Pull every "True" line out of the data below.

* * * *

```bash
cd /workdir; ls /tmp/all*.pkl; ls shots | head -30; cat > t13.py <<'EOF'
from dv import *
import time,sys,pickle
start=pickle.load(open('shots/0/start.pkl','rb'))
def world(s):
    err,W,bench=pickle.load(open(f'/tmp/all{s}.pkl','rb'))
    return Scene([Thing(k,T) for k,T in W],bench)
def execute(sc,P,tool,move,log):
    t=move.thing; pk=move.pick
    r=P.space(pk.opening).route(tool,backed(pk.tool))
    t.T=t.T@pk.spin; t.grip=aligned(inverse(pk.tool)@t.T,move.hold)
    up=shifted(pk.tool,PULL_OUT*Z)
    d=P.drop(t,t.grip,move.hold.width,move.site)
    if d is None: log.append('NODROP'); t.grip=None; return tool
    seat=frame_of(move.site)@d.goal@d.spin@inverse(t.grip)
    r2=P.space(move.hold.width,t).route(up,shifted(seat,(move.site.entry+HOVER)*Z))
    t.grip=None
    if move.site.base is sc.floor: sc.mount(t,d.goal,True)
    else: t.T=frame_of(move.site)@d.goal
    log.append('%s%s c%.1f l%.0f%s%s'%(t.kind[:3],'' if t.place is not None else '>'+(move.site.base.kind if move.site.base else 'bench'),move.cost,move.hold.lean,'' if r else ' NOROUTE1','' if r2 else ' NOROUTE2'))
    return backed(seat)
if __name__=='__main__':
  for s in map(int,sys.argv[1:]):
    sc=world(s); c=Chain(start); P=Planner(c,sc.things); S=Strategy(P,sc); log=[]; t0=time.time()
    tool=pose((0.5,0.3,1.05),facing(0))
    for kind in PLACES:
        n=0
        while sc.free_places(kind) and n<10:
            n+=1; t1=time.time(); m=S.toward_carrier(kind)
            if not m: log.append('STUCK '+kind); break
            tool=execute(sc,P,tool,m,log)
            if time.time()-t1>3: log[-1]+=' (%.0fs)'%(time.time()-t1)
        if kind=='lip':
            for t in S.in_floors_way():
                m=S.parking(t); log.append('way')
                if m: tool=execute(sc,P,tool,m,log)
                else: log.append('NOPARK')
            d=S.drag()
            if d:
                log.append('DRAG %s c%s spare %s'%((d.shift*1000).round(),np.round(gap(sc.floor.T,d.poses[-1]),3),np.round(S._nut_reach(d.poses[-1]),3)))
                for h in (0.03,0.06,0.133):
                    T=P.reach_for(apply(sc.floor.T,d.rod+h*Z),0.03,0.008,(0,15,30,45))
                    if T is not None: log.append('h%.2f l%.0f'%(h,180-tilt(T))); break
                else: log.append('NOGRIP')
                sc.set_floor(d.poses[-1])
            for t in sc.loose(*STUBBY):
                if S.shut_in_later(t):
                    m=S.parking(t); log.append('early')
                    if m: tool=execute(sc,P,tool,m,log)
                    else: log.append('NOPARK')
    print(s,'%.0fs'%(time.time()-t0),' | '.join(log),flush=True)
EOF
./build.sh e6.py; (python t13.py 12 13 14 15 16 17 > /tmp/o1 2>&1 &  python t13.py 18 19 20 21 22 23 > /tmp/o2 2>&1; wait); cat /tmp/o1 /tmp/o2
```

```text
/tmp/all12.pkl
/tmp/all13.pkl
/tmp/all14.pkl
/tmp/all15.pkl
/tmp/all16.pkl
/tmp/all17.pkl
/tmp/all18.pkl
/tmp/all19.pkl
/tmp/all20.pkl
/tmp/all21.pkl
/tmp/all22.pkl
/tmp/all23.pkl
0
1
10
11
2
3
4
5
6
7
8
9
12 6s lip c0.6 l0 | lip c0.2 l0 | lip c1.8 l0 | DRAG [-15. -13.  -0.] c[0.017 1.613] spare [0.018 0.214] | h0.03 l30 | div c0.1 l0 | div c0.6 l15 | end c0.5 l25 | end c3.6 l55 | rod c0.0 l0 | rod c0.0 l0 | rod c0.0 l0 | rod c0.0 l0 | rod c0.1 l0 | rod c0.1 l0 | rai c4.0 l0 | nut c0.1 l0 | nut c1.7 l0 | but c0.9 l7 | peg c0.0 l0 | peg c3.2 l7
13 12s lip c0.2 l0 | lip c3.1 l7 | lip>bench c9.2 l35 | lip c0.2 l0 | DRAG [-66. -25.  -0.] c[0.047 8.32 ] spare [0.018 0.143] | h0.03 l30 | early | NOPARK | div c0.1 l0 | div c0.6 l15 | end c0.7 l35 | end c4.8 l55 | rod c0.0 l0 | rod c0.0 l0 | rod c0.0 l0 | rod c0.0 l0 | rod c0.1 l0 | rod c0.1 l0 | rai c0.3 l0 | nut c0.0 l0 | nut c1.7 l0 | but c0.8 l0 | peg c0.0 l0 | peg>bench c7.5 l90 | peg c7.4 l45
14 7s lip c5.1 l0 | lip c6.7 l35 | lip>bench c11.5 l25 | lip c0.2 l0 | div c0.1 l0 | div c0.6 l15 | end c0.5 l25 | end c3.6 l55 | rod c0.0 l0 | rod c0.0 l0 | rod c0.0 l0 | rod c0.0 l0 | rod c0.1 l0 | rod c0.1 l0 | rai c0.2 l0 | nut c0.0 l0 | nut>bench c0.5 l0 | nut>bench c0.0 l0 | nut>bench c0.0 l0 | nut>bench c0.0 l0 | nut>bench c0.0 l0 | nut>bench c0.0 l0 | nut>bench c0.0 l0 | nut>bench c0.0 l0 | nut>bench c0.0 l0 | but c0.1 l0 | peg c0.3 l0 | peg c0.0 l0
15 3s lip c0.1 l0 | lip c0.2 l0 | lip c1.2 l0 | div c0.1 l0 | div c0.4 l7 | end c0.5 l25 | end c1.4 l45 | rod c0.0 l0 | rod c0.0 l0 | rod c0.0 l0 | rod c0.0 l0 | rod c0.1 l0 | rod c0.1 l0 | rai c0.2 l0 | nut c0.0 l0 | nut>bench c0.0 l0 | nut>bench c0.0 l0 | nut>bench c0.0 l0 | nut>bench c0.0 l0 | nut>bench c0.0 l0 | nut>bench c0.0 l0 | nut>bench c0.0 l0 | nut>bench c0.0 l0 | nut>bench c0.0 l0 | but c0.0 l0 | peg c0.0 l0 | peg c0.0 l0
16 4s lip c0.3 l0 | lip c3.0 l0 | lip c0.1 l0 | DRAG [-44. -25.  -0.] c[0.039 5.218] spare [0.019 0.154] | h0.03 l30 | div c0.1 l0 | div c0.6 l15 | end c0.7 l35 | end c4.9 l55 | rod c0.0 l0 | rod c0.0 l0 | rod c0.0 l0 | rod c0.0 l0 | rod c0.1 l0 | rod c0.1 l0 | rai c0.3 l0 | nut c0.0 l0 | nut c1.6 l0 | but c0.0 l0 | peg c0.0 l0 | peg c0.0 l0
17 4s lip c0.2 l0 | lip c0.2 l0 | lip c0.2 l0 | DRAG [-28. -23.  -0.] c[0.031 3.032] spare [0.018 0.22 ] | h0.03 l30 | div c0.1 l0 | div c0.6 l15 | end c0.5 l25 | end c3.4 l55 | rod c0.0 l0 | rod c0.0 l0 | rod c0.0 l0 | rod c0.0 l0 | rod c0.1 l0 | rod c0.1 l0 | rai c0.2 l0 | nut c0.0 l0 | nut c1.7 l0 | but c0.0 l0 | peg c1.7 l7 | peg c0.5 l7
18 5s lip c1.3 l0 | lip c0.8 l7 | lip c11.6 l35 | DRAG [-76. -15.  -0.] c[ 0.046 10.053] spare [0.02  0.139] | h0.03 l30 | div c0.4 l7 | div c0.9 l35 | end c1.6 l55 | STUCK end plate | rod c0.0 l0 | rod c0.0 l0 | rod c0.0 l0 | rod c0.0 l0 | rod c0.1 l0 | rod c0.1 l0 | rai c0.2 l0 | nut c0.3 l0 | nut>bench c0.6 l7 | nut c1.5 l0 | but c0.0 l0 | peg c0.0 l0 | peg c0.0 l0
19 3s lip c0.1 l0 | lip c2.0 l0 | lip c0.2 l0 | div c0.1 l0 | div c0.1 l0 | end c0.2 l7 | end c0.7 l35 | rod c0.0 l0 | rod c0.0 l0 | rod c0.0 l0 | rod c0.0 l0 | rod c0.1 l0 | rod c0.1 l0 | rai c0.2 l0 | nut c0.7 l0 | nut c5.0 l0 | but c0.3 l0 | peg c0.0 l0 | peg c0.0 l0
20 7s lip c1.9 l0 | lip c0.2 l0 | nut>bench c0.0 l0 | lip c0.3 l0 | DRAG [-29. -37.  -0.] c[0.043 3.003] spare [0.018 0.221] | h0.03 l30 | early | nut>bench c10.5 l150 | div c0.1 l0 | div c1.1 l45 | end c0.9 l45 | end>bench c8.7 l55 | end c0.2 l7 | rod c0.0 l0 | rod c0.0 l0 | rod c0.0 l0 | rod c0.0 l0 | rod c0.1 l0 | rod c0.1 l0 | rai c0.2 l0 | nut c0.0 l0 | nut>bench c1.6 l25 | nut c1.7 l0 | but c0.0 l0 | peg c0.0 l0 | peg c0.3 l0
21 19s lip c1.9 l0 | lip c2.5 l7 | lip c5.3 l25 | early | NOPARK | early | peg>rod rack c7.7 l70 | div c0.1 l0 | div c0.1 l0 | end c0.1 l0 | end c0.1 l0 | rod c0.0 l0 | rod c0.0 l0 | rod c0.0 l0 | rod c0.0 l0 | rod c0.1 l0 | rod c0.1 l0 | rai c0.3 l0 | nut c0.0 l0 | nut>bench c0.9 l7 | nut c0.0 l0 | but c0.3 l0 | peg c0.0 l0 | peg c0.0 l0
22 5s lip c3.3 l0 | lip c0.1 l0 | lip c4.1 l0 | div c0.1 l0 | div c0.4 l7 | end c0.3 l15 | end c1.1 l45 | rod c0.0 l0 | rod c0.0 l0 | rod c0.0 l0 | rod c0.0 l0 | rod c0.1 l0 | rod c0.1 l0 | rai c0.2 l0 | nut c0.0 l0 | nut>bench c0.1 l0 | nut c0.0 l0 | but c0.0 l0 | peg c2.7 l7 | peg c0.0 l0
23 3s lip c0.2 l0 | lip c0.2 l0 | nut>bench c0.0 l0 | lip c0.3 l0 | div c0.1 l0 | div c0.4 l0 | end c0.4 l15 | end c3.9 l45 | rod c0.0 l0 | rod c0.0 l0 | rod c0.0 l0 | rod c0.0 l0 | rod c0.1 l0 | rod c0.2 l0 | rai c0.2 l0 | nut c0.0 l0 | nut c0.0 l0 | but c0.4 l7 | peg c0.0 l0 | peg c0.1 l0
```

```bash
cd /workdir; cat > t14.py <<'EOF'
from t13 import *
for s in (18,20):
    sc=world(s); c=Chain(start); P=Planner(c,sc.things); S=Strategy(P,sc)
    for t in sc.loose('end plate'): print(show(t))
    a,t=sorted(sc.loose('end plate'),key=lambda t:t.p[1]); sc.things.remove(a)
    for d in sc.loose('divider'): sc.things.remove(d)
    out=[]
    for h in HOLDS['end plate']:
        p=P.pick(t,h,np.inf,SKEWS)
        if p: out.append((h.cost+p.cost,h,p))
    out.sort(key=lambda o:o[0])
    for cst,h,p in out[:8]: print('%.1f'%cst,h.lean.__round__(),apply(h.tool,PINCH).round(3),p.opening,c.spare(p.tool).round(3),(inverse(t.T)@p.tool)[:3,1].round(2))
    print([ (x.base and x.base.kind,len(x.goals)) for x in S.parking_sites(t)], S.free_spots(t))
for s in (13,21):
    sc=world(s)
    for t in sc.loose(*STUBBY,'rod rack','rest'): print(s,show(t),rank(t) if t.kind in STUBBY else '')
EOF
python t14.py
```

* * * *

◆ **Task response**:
    if move.site.base is sc.floor: sc.mount(t,d.goal,True)
    print(s,'%.0fs'%(time.time()-t0),' | '.join(log),flush=True)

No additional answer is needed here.